How does Walmart’s Great Value manufacture so many products?


How does Walmart’s Great Value manufacture so many products?

In: Economics

The label is applied to a broad range of products but, the products are not made by a single manufacturering company.

So as you guessed, it would be unlikely to be made by a single company.

Some manufacturers, specialize in a single product and fabric that product for a number of companies based on their specifications.

Major brands also produce for generic store labels like Great value. Sometimes you can see this in the packaging (like ketchup bottles).

Walmart pays manufacturers to create the product for them. They then slap on the Great Value label and you buy it at the “generic” price because Walmart doesn’t put all the marketing and advertising into the product that Kraft or Coke or any of the other name-brand manufacturers would do.

Companies often make products specifically for Walmart in the same factory where they make products under their own label. Often the products will be made more cheaply to increase profit margins.
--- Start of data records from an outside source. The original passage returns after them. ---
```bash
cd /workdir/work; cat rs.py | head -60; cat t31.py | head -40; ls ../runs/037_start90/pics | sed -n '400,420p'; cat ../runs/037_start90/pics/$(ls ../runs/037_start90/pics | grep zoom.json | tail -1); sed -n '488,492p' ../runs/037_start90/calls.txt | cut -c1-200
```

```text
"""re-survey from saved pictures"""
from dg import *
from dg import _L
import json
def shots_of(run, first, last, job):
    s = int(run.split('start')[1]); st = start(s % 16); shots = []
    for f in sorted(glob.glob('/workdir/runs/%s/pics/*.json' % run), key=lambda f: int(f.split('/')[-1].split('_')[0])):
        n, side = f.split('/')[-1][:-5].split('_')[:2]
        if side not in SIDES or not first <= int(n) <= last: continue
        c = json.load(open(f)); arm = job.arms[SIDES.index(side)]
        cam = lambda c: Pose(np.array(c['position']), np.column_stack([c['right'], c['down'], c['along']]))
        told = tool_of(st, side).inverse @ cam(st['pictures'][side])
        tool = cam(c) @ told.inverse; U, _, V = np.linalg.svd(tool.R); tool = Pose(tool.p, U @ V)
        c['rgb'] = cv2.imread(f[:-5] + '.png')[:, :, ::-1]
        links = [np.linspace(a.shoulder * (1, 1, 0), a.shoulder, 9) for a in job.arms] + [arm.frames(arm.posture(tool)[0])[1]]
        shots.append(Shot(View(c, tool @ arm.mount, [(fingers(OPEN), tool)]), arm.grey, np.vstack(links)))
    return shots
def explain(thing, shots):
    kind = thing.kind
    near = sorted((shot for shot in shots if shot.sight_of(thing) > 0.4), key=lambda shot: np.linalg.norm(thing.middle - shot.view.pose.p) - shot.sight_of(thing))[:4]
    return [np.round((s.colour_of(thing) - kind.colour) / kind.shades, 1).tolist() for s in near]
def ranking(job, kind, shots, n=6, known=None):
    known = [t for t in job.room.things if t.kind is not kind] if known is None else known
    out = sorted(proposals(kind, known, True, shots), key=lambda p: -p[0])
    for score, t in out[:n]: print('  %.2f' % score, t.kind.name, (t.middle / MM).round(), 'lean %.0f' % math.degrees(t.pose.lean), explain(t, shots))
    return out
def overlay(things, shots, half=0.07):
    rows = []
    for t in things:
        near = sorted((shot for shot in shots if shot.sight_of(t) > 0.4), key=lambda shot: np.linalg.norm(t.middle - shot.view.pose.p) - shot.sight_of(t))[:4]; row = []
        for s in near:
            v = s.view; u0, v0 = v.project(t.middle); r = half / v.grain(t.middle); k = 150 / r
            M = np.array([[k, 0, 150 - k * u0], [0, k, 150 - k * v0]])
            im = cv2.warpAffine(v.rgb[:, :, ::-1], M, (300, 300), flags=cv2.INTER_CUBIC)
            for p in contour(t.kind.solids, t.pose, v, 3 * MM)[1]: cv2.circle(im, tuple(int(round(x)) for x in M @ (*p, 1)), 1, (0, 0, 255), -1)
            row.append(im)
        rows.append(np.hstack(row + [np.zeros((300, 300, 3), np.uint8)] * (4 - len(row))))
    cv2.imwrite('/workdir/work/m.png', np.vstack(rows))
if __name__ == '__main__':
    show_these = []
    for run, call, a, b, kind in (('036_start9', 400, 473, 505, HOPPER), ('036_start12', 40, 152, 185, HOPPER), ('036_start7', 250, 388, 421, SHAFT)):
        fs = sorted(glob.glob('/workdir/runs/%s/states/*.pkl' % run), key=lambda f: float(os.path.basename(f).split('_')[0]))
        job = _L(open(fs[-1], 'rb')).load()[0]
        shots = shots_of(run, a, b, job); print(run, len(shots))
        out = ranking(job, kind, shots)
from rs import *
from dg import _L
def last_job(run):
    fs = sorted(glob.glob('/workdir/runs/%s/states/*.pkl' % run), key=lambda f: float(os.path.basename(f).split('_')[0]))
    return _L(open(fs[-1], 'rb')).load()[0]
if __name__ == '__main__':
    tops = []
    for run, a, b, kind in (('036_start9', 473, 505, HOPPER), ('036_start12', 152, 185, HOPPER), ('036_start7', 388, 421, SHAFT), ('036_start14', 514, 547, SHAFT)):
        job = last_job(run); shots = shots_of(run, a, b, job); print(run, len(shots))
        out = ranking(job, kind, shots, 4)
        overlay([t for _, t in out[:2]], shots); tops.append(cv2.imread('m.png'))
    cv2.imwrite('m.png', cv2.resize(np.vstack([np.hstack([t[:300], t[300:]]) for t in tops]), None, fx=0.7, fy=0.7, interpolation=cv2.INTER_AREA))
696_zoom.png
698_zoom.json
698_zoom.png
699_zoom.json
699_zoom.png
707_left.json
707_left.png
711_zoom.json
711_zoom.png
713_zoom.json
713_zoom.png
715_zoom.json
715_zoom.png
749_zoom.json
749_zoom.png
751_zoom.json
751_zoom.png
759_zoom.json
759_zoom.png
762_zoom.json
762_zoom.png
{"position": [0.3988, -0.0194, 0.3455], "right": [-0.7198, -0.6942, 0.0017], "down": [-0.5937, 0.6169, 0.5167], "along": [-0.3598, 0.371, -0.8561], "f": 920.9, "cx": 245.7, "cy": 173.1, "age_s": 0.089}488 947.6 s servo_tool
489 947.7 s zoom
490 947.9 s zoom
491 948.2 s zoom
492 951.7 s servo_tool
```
They don’t manufacture them, they contract with factories who make those products. So Wal-Mart finds a toilet paper factory and hires them to make toilet paper and wrap it in Great Value packaging… maybe Wal-Mart has developed their own specifications for that product, or maybe they go to a company and say they want a product they can sell for $X and have the product developed and/or produced. They also contract with a nut roasting facility to make and package nuts, and an orange grower co-op to squeeze and bottle orange juice.

There are some companies that specialize in white label goods — that is making products for various companies to sell under their own brand. They can adjust the products’ recipe or specification for each company. Also, brand name products might have extra capacity and might sell production capacity. So a line that runs 2 shifts a day of Ragu pasta sauce might run a shift of Great Value (changing the recipe) as well.